Ao ler a frase da Teresa Ribeiro “o Estado português só considera pobres os que andam com uma mão à frente e outra atrás”, não consegui deixar de me voltar a lembrar da história da Maria, das Marias (e Maneis) deste país, que com parcos rendimentos ainda têm de contribuir para os “Magalhães” que o governo [em campanha eleitoral] distribui. Lembrei-me de famílias de classe média que, tantas vezes à custa de ginásticas incontáveis no seu equilíbrio orçamental, ajudam os filhos que se encontram no desemprego, ou que não têm rendimentos suficientes para a sua subsistência, e dos tios que, caridosamente, ajudam esses irmãos nas despesas de educação dos filhos e que não as podem sequer descontar no IRS por estes serem maiores e/ou não viverem sob o mesmo tecto.
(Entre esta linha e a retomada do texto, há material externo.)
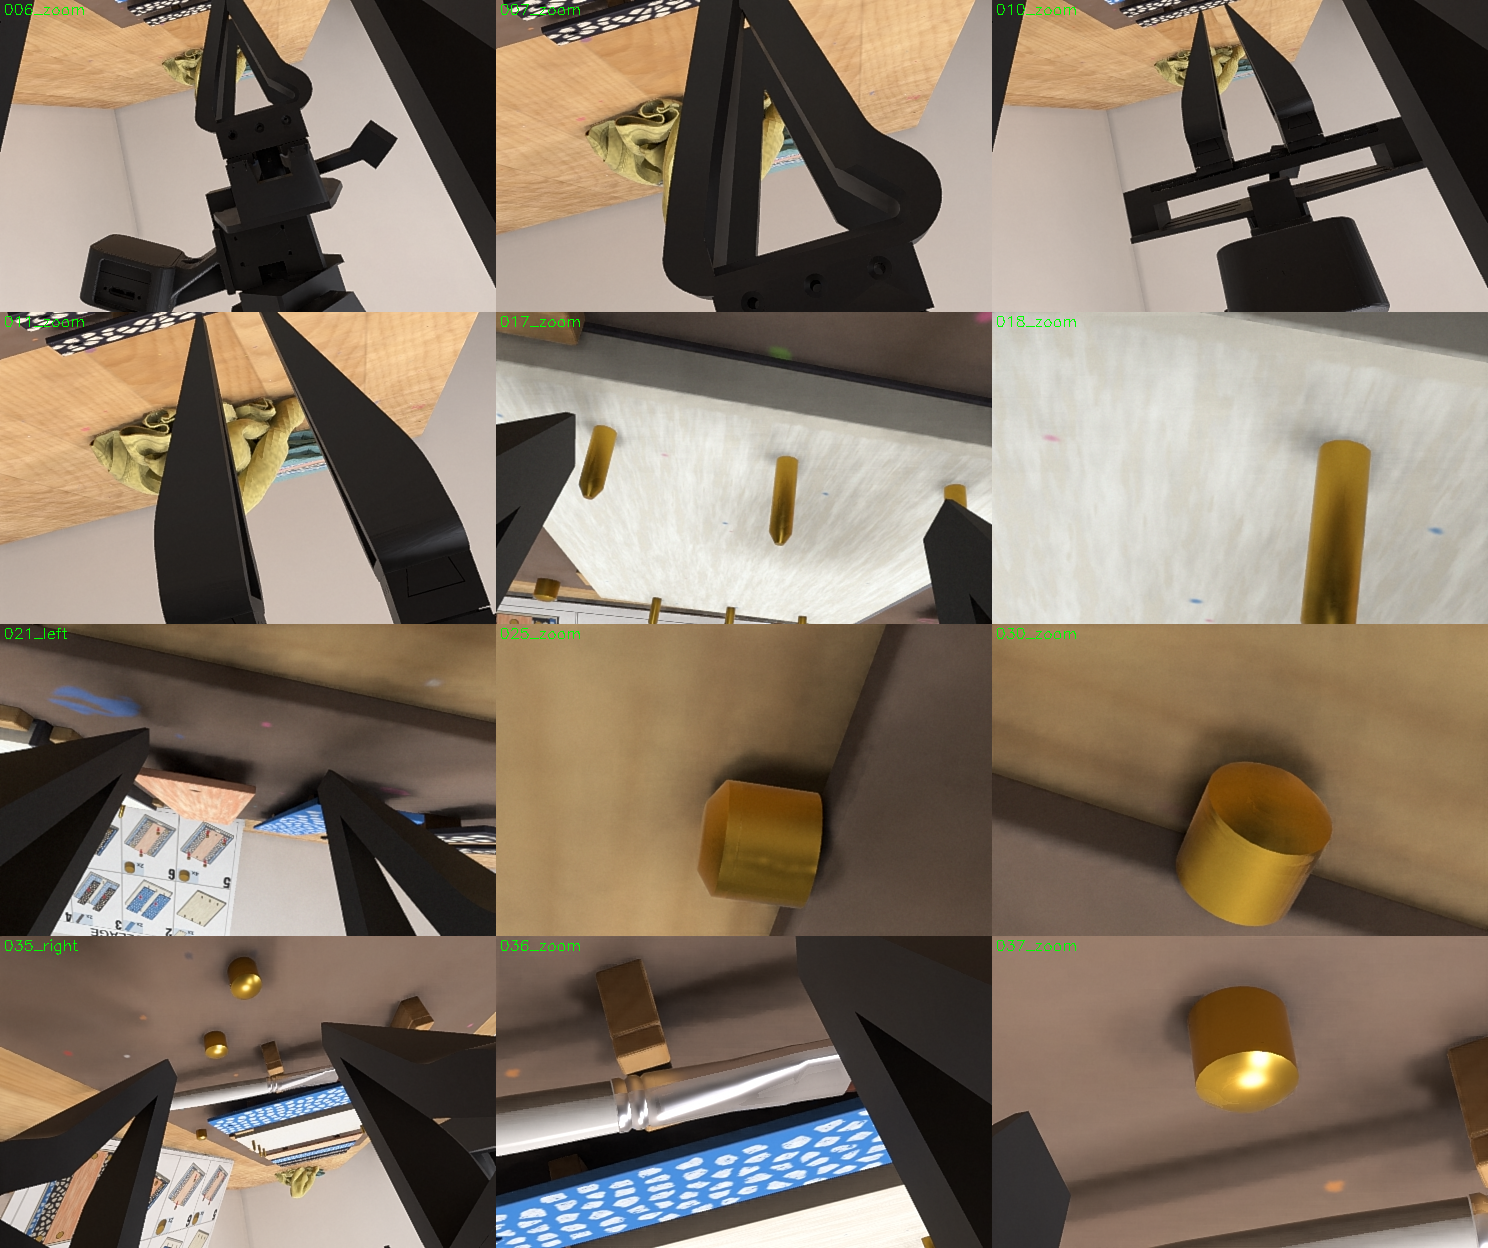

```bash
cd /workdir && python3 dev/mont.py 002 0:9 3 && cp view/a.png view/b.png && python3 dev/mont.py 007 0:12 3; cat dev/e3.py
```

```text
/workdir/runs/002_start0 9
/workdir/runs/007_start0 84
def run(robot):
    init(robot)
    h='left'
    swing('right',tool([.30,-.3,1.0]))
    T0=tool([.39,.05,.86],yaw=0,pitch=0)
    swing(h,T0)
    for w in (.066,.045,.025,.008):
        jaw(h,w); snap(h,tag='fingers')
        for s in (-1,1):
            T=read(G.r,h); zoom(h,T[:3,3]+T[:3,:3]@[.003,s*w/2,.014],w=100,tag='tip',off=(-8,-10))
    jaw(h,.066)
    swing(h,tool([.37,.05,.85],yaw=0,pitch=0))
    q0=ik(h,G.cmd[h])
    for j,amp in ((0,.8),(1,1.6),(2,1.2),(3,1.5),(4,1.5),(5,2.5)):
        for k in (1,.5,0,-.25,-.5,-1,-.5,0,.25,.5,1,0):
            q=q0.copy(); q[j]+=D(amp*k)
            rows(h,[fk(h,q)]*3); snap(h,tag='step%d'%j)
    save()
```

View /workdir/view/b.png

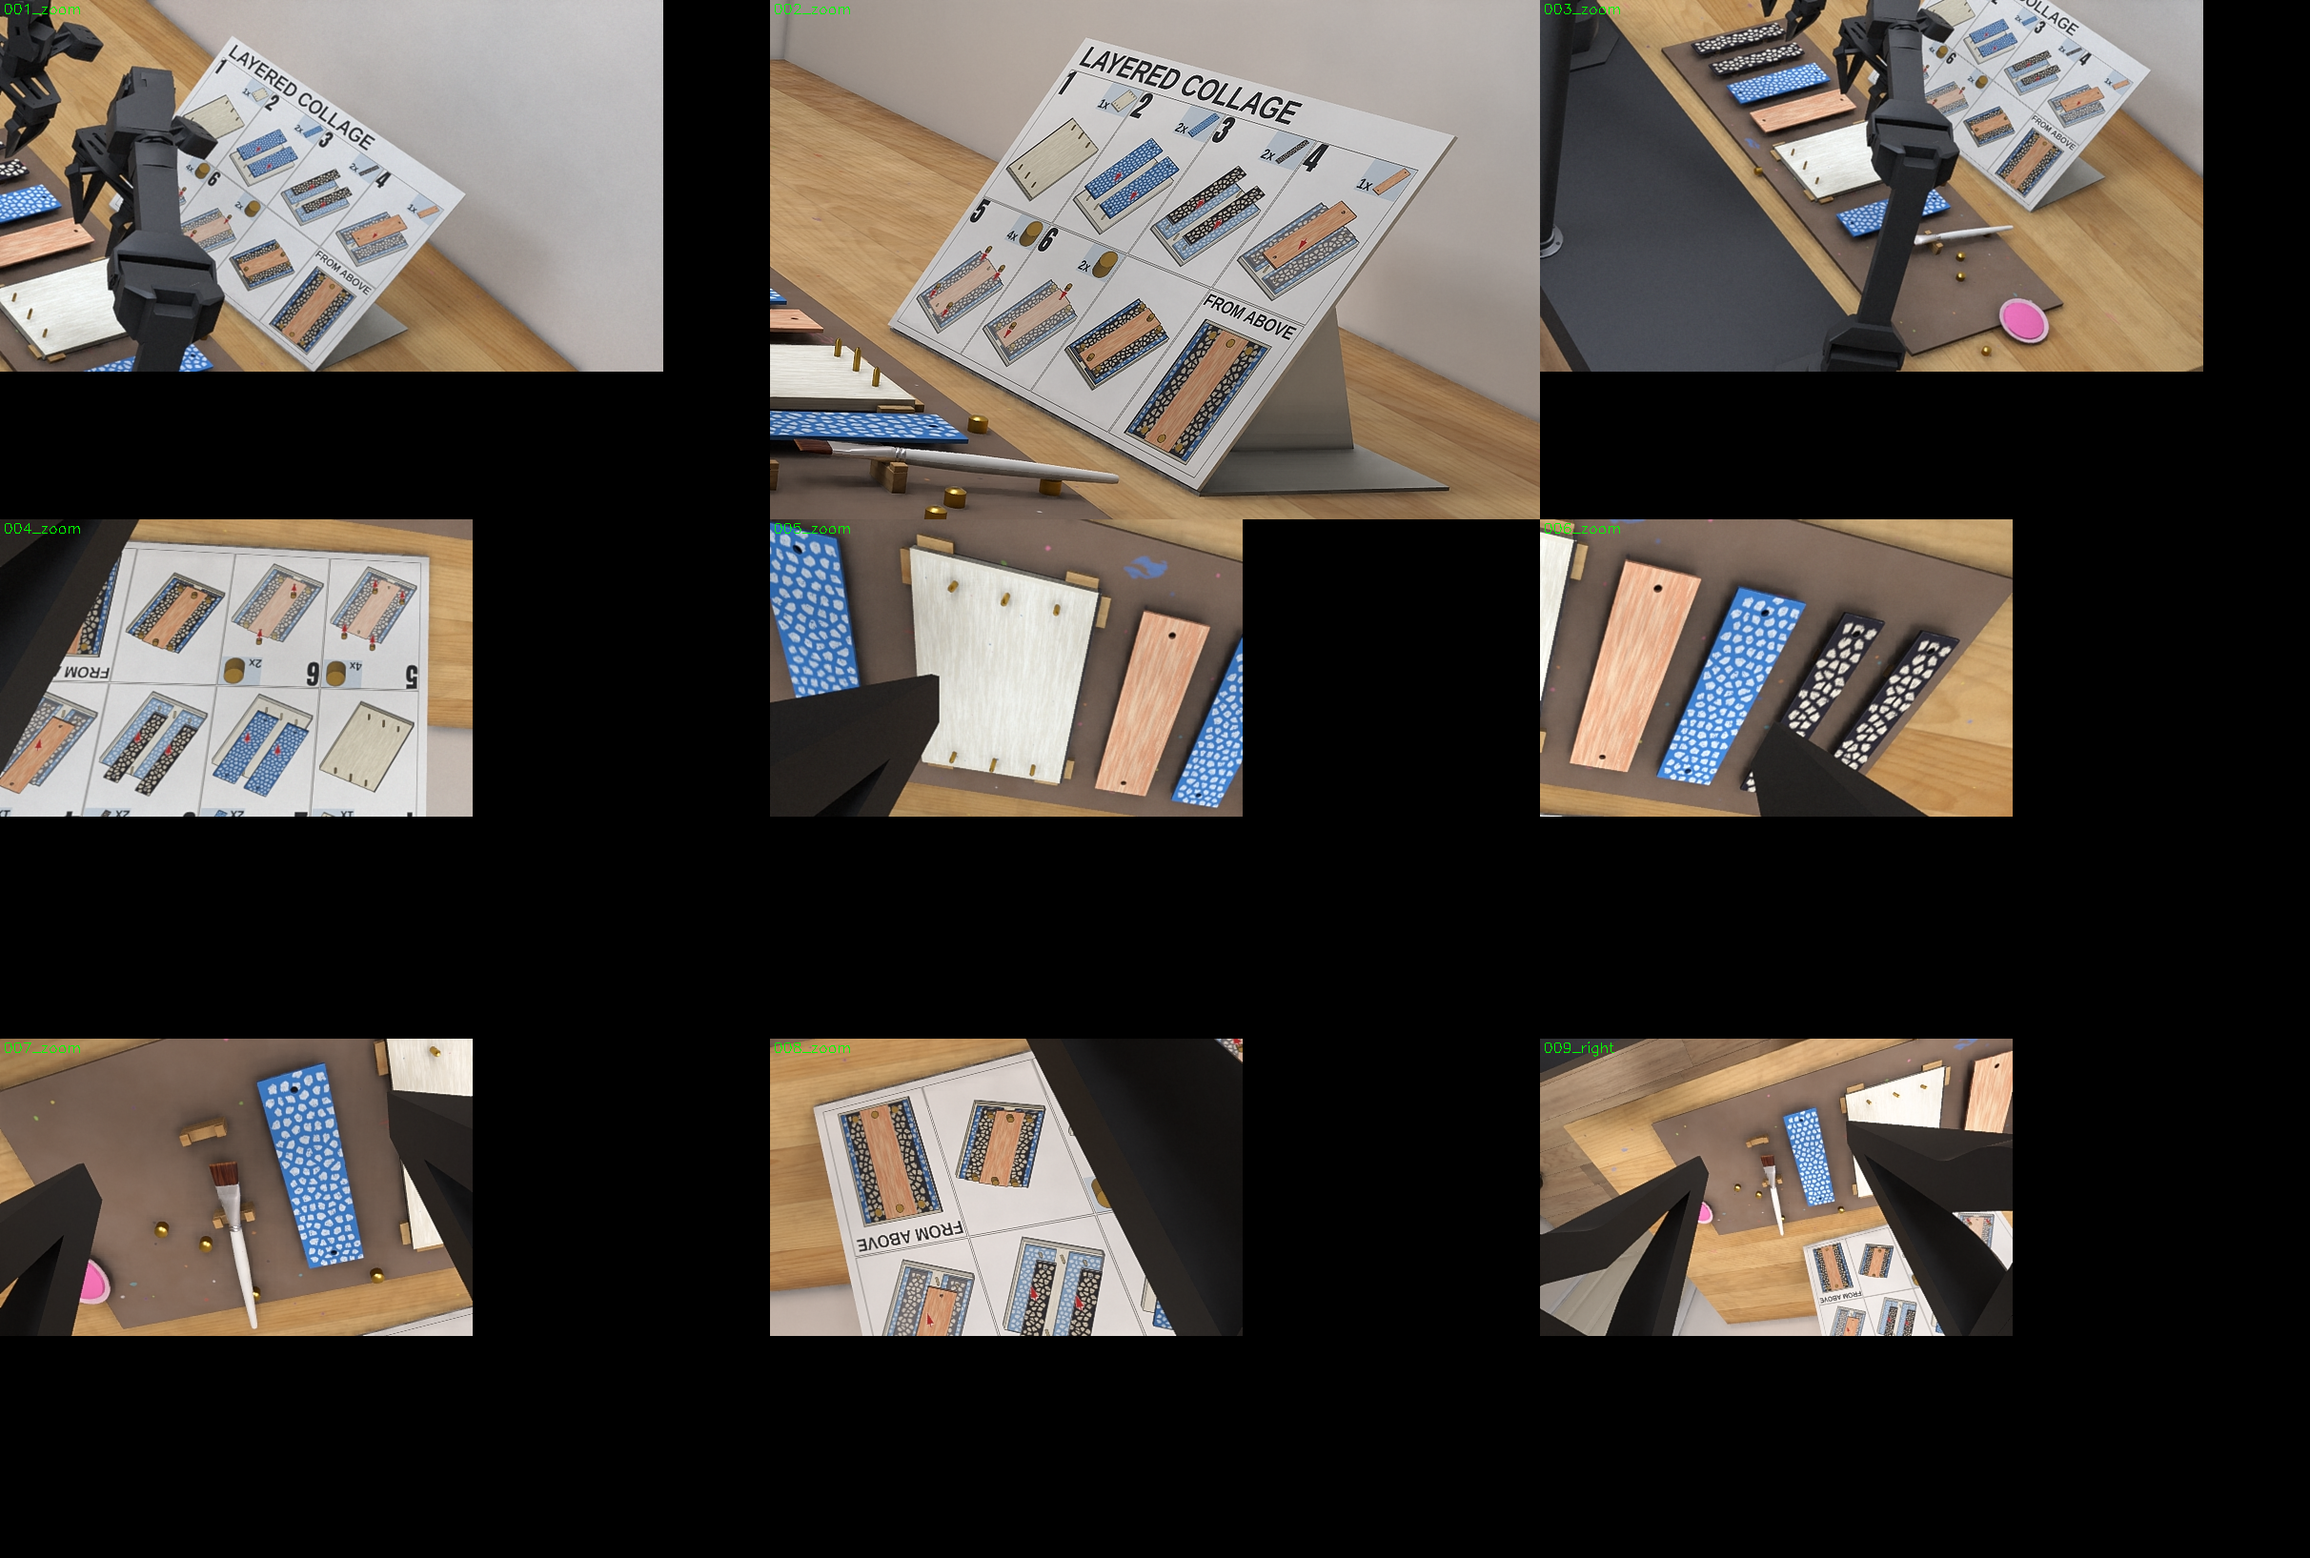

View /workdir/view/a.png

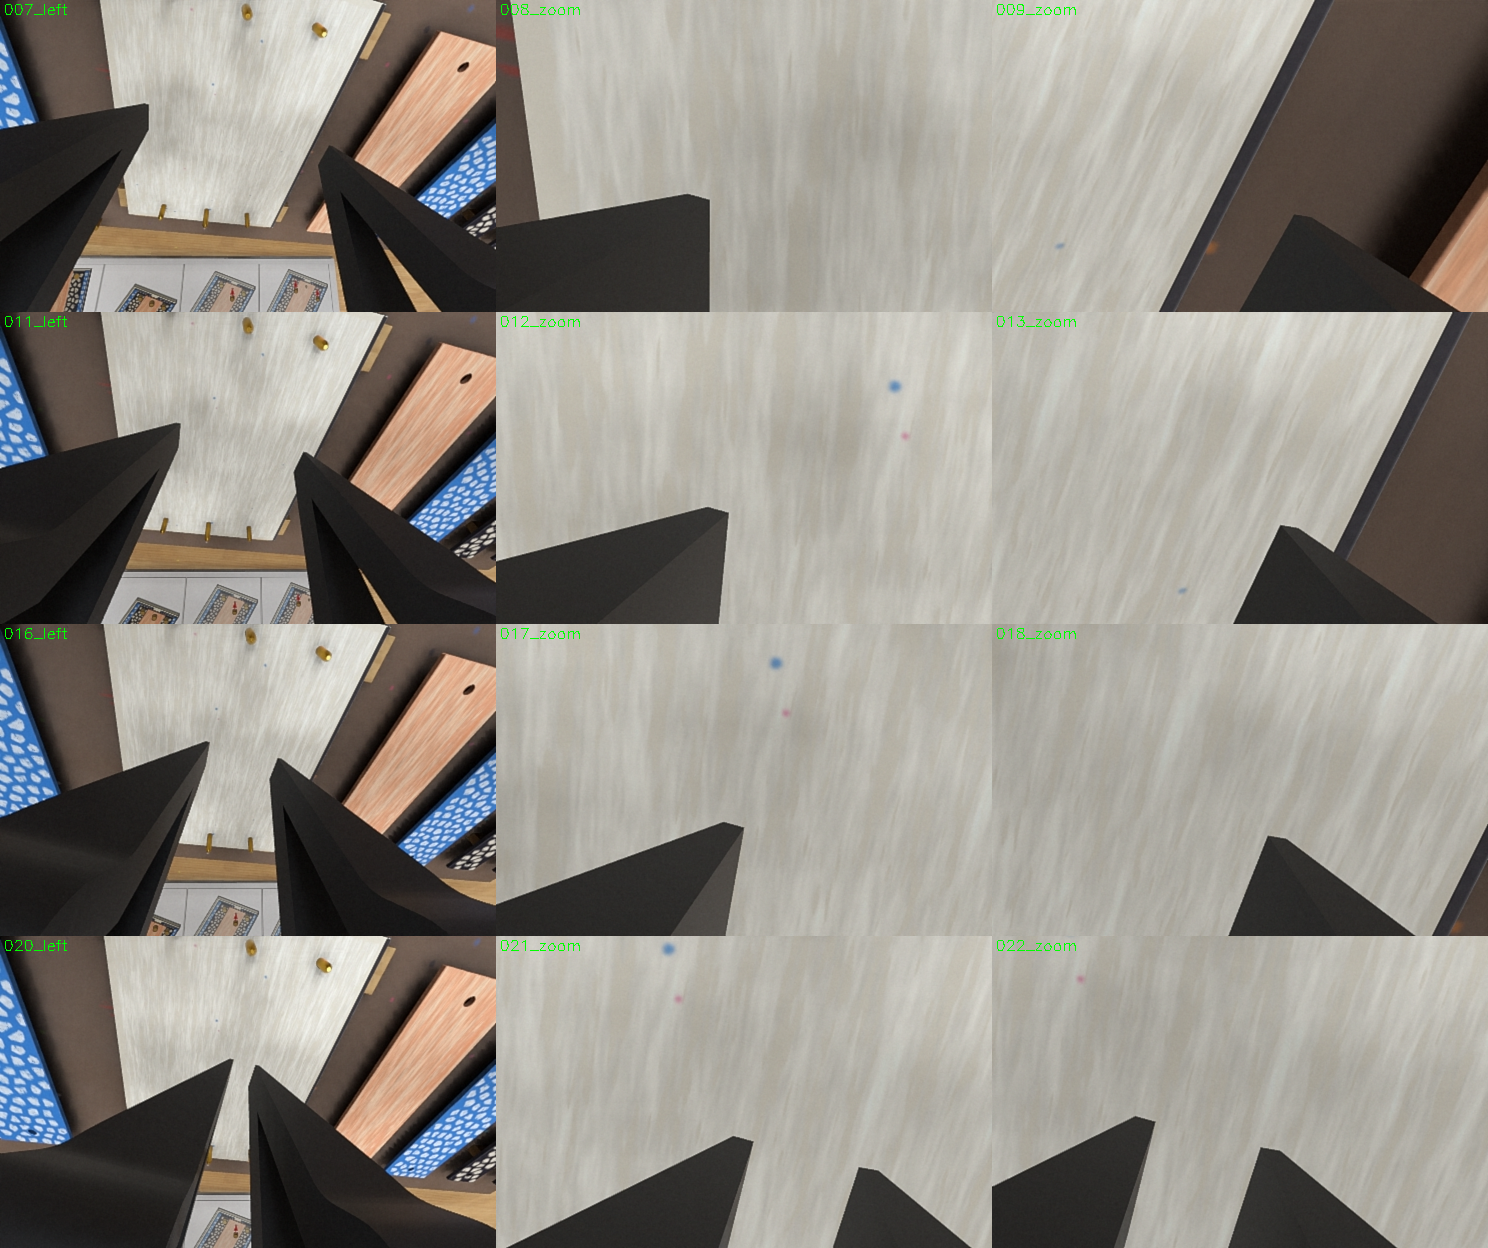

E dou por mim a pensar que com a porcaria de (in)Segurança Social que temos, o Estado Português em nada facilita essa outra segurança, que felizmente ainda existe em alguns países da Europa do sul, que é a solidariedade familiar e ainda se entretém a equacionar dificulta-la, como era aquela história de ter de declarar transferências entre familiares, superiores a determinados montantes, às finanças.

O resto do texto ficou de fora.